Detaching himself from the girl, the boy stepped into the road towards the car. Jurnet suddenly did not want to hear what he had to say. He set the car in motion, out of the Close, into the sleeping city. In the driving mirror he could see the two together again, in the middle of the carriageway. As if he guessed himself under observation, the boy put his arms round the girl and pressed his body impudently to hers.
Jurnet drove home to his empty flat.
Chapter Seven
When the bells began to chime for Sung Eucharist, Jurnet abandoned hope of Miriam’s coming and came into the cathedral. He deliberately kept his eyes away from the inscription in the corner. He knew it by heart anyway.
The people filing into the cathedral out of the pale sunshine were of two clearly differentiated kinds. Most were sightseers, in jeans and anoraks, with cameras dangling from their shoulders. The rest were dressed in Sunday best, the older women—who formed a majority—hatted and gloved and carrying prayer books. Where the first category drifted along the nave with the uncertain air common to all transients through sacred buildings, these others made purposefully for the transepts where rows of chairs had been set out facing the altar positioned under the tower, at the crossing of the arms of the great cross which was the building itself.
The bells stopped. The choristers filed into the choir-stalls, white surplices over scarlet cassocks. On the nave side of the altar
rails the onlookers strained forward like visitors to the Zoo waiting for the animals to be fed. What a bonus to see the mechanism working, as it might be a National Trust watermill with the wheel actually going round!
When the first organ notes zoomed into the air, they looked pleased; but the arrival of the officiating clergy, ceremonially robed and preceded by a golden cross brandished aloft like a banner, clearly disturbed some among them. A small man, dwarfed by a towering backpack, expressed noisy disapproval upon discovering that the service, being located bang in the middle of the floor space, frustrated, for its duration, a total perambulation of the cathedral; an obstruction, he appeared to think, on a par with a farmer putting a bull into a field for the purpose of blocking a foot-path, and as deserving of censure.
The choir began to sing, something splendid and celebratory but not, Jurnet thought, as soaring as the song he had heard in rehearsal. He craned his neck and saw that the Gentlemen of the Choir, the adult singers, six a side in the second row of the stalls and robust of figure and voice, were hard at it, underpinning the boyish trebles and holding them earthbound. Hard to tell at that distance, but the detective had the impression that the child choristers were one short of their full complement.
Jurnet could not see the Dean anywhere, and wondered whether, like the producer of any other theatrical piece, he was hovering somewhere in the wings, overseeing exits and entrances, biting his nails when someone missed a cue.

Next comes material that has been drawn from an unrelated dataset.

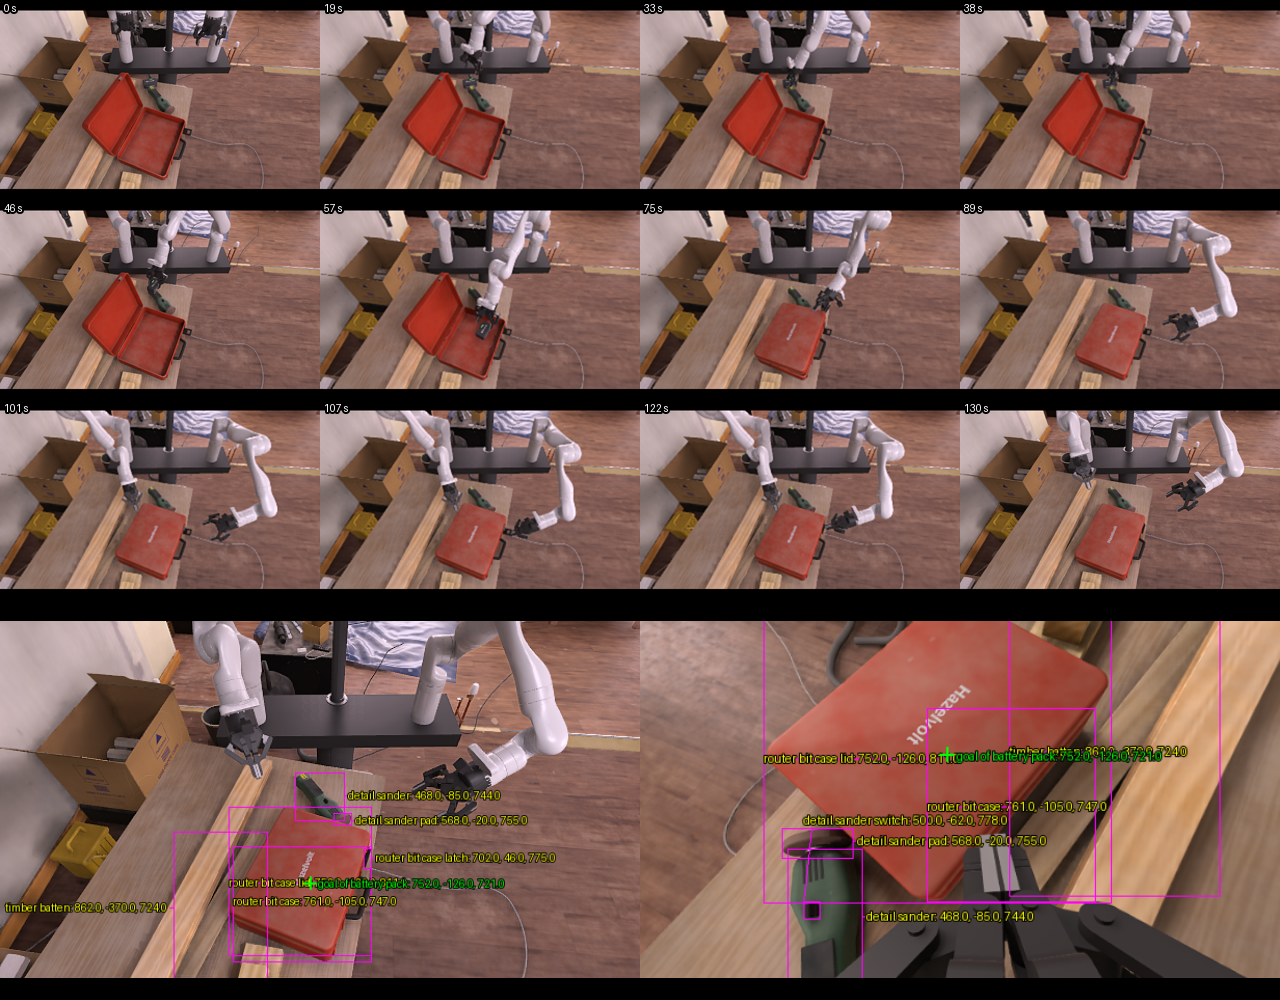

Not likely, he decided, after a while. In this performance all the actors were word-perfect. The spectacle proceeded with a magnificent self-confidence that left him, as one brought up to the hesitancies of lay preachers, awed and, against his will, envious.
But then, it was a production that had been running for a long time.
Suddenly uncomfortable at the thought that he, a Jew-to-be, might be deemed to be participating in a Christian rite, Jurnet retreated down the nave, reassured by the thought that it was hardly the place to run into any of Rabbi Schnellman’s flock.